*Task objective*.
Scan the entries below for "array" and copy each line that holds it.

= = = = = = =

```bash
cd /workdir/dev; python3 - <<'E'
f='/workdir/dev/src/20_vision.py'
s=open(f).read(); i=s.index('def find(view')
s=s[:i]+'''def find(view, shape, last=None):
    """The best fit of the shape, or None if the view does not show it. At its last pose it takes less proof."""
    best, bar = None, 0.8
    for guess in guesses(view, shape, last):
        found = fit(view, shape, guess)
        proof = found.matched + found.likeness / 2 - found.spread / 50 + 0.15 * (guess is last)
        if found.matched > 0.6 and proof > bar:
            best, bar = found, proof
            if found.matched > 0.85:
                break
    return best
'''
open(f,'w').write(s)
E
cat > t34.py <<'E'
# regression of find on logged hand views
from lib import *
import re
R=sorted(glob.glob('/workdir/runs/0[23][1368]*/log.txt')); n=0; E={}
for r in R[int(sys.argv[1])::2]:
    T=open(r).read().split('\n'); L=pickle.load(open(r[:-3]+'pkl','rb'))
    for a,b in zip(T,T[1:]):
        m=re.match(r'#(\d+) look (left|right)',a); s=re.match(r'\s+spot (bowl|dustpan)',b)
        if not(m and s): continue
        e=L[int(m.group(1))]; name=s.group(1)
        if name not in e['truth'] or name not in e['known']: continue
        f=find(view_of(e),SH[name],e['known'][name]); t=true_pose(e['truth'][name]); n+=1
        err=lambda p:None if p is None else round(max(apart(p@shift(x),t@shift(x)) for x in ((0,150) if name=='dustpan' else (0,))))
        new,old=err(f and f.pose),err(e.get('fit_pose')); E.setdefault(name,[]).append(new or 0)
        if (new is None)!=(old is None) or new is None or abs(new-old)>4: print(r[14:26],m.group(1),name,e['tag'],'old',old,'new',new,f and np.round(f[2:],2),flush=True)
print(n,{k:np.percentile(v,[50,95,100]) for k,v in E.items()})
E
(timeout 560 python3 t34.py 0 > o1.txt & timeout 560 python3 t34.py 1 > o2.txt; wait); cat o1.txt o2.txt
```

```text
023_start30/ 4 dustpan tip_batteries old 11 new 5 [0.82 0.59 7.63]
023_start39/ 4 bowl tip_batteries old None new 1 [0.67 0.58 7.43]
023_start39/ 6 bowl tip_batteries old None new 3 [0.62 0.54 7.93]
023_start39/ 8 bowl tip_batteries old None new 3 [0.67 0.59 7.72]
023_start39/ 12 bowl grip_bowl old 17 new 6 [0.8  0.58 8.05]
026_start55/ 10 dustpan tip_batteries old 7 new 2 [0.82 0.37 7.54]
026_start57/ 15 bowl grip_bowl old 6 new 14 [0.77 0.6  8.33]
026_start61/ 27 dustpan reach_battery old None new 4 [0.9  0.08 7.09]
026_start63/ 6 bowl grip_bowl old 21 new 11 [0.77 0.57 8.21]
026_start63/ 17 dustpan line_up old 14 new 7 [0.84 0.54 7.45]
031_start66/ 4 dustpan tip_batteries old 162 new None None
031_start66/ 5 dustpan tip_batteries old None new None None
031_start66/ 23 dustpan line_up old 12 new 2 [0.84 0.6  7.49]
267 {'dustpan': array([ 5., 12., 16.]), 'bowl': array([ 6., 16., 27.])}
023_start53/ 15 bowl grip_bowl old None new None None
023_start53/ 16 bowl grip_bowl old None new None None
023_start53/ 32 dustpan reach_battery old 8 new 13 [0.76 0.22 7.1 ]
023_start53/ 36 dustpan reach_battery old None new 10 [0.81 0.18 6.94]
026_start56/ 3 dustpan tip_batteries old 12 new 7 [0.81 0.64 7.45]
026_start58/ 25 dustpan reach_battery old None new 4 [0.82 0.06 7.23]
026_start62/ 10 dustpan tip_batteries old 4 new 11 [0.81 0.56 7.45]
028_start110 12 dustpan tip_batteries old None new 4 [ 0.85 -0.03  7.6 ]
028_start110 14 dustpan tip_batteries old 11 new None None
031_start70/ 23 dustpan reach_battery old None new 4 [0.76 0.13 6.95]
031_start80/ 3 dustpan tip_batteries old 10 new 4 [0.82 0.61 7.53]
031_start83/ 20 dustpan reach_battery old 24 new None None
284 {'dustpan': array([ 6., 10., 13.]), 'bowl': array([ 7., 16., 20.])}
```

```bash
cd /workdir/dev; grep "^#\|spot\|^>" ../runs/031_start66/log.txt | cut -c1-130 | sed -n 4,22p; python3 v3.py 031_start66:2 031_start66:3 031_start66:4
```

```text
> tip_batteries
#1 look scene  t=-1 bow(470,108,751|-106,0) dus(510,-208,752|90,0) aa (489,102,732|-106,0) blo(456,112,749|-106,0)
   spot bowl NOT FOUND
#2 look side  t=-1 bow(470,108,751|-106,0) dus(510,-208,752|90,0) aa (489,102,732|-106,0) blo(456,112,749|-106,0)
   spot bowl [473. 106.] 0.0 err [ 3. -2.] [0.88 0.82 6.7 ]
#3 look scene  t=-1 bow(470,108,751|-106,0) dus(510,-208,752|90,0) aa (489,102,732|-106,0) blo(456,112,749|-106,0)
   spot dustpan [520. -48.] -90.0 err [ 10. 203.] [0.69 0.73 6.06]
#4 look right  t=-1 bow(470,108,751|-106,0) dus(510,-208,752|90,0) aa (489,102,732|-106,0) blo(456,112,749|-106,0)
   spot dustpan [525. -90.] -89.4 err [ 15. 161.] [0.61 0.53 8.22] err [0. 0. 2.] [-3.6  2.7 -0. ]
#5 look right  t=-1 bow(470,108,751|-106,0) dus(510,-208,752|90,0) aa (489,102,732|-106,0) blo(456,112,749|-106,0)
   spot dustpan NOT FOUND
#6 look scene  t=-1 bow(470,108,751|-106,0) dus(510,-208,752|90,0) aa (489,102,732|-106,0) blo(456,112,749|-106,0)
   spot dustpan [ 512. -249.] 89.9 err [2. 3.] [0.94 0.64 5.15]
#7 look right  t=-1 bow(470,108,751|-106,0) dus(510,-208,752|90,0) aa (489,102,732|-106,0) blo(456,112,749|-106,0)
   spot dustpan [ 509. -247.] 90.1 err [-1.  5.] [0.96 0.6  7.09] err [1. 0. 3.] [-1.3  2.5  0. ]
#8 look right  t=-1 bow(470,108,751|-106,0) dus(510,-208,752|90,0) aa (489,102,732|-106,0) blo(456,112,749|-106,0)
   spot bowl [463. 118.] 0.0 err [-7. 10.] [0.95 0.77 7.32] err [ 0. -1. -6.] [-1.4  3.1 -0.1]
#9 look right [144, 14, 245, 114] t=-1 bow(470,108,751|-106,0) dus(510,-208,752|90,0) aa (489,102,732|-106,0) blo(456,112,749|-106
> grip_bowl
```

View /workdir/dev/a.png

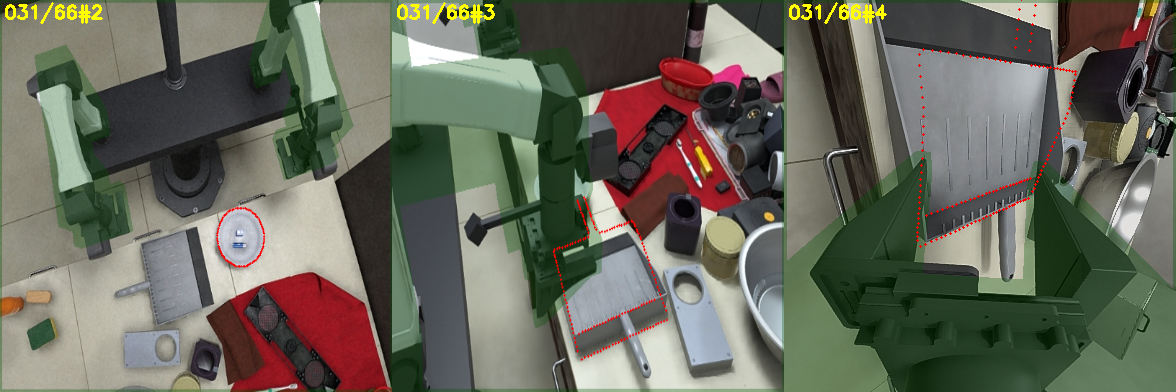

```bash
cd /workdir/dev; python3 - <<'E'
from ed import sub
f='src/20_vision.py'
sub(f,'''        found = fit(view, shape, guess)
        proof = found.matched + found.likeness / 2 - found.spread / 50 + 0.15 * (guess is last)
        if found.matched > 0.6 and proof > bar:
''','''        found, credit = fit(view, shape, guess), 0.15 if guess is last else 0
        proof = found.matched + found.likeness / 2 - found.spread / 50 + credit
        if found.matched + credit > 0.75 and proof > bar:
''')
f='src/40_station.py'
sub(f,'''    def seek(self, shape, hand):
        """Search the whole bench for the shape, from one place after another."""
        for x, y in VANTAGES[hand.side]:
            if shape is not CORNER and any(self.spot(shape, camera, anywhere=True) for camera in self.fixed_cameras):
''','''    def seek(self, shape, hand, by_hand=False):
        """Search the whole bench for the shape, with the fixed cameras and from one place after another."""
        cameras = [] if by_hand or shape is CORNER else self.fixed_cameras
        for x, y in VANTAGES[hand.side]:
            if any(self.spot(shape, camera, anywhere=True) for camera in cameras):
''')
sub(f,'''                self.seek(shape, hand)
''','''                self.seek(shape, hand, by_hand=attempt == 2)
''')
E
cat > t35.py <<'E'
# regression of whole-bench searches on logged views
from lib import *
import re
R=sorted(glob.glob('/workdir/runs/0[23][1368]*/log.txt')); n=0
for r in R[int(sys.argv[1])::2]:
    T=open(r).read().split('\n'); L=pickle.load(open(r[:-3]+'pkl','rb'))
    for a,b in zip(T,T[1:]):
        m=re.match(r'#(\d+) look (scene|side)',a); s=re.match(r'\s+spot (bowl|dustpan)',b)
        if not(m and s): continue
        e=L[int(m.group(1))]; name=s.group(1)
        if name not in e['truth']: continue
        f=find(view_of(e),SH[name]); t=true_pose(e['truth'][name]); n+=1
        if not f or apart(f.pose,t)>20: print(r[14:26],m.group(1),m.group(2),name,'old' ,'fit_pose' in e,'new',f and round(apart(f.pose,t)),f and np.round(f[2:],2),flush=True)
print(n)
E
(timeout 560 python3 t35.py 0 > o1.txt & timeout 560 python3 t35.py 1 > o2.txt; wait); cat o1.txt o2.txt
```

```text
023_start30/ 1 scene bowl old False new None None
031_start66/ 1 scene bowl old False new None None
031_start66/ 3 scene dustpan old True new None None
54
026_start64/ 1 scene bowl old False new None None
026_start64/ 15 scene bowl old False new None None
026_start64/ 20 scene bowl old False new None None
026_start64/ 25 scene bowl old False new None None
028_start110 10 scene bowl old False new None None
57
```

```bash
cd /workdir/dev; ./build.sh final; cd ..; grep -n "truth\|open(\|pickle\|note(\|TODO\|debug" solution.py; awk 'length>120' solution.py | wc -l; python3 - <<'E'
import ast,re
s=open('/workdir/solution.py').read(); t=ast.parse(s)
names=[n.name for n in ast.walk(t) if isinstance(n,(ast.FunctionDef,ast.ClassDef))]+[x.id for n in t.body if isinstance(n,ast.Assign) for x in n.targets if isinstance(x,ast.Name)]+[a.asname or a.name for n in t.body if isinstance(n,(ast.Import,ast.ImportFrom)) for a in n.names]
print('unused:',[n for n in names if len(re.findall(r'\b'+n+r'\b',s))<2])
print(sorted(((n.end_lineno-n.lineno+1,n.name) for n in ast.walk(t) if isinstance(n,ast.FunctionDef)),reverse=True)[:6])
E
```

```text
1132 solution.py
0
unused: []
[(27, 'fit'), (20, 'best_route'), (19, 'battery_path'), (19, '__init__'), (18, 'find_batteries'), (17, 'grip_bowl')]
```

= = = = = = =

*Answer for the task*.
267 {'dustpan': array([ 5., 12., 16.]), 'bowl': array([ 6., 16., 27.])}
284 {'dustpan': array([ 6., 10., 13.]), 'bowl': array([ 7., 16., 20.])}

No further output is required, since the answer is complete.